= Continual power system =

System for supplying uninterrupted power

A continual power system is a system for reliably supplying uninterrupted power. Examples of a continual power system include uninterruptible power supplies and emergency power systems. The need for continual power systems has risen because more and more essential services depend on consistent power, such as lighting, computing, and communications.

Continual power systems are used because energy provider's roles and responsibilities are not rigorously defined.

The key to reliable power systems is to avoid power disturbances, such as deviation of voltage or current in an ideal single-frequency sine wave with constant amplitude and frequency.
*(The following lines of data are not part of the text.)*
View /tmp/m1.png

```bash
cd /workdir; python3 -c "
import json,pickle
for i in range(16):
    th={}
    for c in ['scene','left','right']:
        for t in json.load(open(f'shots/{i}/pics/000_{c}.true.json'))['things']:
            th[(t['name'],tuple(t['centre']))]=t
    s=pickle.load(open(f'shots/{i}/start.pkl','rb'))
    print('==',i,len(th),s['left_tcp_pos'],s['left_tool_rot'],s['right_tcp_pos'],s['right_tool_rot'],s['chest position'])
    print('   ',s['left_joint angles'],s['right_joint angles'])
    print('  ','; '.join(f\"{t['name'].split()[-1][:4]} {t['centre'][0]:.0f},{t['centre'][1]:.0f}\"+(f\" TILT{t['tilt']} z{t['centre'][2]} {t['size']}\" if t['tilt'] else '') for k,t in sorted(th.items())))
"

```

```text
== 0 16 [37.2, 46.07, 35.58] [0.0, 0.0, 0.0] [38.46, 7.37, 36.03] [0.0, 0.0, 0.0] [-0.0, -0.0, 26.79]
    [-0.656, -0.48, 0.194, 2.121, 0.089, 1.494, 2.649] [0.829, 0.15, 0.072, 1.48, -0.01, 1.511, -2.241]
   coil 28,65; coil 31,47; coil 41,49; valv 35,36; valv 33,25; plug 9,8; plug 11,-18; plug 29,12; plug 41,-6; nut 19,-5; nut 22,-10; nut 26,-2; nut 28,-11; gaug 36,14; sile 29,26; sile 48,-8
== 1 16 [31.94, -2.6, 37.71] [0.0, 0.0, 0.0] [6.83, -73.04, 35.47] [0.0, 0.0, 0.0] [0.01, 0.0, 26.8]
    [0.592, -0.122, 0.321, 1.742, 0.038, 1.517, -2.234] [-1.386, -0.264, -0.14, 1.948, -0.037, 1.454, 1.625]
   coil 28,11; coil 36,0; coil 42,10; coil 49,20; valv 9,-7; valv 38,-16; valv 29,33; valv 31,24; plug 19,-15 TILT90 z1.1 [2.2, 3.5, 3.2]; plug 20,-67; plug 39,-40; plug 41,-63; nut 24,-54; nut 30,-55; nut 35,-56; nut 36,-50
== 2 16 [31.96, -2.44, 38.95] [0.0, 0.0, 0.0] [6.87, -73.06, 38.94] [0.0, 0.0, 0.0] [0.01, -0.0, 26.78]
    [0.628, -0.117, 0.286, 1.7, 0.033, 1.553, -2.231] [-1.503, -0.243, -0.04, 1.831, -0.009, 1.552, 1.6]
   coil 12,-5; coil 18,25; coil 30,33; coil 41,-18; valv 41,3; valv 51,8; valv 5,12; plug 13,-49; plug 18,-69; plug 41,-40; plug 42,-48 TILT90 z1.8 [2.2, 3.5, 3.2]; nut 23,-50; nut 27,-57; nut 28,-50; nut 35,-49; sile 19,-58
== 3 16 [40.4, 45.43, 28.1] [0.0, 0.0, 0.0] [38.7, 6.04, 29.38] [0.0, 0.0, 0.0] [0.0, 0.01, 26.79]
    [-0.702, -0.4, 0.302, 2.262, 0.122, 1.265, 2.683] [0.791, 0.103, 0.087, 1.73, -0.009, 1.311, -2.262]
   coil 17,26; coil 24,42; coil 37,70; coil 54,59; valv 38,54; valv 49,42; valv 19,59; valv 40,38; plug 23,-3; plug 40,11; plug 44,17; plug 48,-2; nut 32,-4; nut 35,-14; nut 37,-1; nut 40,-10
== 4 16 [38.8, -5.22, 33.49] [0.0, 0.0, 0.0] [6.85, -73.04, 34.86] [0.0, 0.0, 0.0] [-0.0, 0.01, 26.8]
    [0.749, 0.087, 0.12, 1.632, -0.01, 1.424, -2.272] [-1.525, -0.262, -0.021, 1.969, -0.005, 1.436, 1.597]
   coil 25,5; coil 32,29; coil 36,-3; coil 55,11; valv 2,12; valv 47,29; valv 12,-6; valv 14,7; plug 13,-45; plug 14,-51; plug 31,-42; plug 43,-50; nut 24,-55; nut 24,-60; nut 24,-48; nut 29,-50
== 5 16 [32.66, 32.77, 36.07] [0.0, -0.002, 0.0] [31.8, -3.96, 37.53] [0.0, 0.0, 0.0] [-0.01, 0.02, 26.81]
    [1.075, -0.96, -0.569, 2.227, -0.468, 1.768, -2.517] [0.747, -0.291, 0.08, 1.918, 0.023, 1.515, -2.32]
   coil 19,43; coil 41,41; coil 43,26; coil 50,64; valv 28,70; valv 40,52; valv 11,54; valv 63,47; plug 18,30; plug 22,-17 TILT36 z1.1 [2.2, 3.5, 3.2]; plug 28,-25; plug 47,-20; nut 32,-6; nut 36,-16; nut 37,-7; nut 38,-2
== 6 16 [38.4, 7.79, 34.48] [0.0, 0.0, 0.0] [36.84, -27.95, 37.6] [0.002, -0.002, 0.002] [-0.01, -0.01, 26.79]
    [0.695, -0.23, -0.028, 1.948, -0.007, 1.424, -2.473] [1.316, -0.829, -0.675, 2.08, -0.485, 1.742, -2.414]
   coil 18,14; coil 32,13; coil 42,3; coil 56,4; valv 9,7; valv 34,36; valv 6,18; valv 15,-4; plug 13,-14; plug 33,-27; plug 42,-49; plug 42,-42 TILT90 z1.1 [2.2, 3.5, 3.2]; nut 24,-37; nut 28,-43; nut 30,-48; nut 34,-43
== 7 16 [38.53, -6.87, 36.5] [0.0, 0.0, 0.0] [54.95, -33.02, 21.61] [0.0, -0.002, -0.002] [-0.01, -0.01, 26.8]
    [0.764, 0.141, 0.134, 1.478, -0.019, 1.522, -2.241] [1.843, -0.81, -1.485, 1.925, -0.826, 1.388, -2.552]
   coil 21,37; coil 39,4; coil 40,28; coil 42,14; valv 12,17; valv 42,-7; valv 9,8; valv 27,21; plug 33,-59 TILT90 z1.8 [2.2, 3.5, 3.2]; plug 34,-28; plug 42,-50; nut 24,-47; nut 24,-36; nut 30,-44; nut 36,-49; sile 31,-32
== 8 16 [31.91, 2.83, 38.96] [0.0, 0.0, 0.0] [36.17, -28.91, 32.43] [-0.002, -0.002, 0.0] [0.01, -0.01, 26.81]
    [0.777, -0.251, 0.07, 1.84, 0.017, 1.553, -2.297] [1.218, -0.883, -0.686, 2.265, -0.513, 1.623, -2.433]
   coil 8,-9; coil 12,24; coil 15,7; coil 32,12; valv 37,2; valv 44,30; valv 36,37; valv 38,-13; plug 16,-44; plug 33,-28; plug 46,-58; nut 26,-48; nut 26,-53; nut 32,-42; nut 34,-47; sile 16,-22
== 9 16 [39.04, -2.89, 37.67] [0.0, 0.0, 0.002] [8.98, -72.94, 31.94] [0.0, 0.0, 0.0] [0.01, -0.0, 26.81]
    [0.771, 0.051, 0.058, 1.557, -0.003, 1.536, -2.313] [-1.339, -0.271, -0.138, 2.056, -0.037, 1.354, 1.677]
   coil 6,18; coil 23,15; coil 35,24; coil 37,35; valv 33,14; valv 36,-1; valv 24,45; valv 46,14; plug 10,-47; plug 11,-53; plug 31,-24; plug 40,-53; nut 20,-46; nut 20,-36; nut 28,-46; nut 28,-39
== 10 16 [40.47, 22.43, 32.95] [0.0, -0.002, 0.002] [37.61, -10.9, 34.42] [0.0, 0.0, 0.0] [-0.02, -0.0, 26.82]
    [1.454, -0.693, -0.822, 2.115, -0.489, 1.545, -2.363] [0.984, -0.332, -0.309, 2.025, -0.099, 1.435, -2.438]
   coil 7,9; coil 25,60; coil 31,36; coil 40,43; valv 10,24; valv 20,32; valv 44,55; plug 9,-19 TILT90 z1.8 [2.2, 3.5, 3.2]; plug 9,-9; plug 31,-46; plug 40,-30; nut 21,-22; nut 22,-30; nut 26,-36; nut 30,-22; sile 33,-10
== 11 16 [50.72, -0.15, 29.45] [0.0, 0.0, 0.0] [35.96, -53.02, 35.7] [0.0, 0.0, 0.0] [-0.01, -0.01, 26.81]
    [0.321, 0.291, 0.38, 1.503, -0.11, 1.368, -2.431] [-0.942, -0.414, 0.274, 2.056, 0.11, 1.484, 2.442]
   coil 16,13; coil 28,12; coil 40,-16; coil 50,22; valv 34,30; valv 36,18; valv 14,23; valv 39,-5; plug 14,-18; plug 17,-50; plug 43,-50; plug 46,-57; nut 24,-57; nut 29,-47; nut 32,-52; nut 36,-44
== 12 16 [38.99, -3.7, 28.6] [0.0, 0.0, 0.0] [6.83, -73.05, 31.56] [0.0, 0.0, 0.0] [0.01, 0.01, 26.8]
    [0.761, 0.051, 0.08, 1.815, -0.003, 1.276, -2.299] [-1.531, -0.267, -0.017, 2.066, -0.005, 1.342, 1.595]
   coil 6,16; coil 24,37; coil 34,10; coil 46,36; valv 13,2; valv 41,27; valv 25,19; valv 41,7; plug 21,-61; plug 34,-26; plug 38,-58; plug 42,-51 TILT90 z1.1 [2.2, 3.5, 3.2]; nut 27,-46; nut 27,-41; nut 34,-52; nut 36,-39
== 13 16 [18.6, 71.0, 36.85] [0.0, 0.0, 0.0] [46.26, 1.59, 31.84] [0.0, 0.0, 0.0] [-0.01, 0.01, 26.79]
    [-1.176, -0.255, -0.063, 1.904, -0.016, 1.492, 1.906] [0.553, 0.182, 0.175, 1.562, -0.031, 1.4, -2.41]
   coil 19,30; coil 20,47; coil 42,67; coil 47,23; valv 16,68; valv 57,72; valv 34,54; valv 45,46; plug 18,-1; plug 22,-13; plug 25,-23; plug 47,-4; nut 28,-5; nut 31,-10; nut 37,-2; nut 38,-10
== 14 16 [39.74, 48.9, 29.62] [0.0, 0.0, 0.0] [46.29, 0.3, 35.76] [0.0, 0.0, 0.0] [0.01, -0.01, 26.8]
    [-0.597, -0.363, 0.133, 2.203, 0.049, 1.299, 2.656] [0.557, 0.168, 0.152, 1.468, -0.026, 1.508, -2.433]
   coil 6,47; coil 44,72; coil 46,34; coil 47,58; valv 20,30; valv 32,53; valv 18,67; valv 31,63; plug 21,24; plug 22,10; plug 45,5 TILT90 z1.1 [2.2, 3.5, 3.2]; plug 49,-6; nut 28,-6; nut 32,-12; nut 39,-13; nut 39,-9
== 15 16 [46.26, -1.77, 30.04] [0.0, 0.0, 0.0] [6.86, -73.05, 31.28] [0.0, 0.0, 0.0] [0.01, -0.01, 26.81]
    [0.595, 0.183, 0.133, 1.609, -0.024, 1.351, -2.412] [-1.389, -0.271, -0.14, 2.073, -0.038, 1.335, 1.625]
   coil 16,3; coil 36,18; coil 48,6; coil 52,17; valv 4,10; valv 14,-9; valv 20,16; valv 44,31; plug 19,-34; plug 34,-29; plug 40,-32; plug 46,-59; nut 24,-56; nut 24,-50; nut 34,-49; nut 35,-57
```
In a study conducted in 2011 with Flemish households, researchers found that a relatively small share were willing to accept lower reliability in return for a small bill discount.

==Flywheel==

An example of a continual power system is the flywheel, which is common on colocation sites. These consist of an electric motor, a flywheel, a generator, and a diesel engine. In normal operation, the electric motor, supplied from the grid, turns the flywheel which in turn, turns the generator. In the event of generator failure, the flywheel keeps the generator turning while the diesel engine restarts. The flywheel is an effective way of governing the Flywheel Energy Storage System (FESS) for wind power smoothing. It stores in the range of 89-93% of the mean state of charge which means that as the blades on the flywheel turn, between 89-93% of the energy is stored.

==Turbines==

A turbine is a set of blades that are forced to turn by an external energy source. When the blades start turning, the shaft to which they are connected starts to spin, and the generator then creates electricity. Examples of external forces that can power turbines include wind, water, steam, and gas. Turbines can be used in creating a continual power system because as long as the blades turn, power is created.

==Microbial fuel cells==
Microbial fuel cells create energy when bacteria break down organic material. This produces a charge that is transferred to the cell's anode. Human saliva, which has much organic material, can be used to power a tiny microbial fuel cell. This can produce sufficient energy to run on-chip applications. This application can be used in things such as biomedical devices and cell phones.

A study evaluated microbial fuel cells to create electricity and treat wastewater. During a five-month time period, a sucrose-based solution continuously generated electricity of 170mW/m2. Power density grew with increasing chemical oxygen demand up to 2.0g COD/day with no increase in power density after that. This shows that while this system can continuously provide electricity, it has its limitations.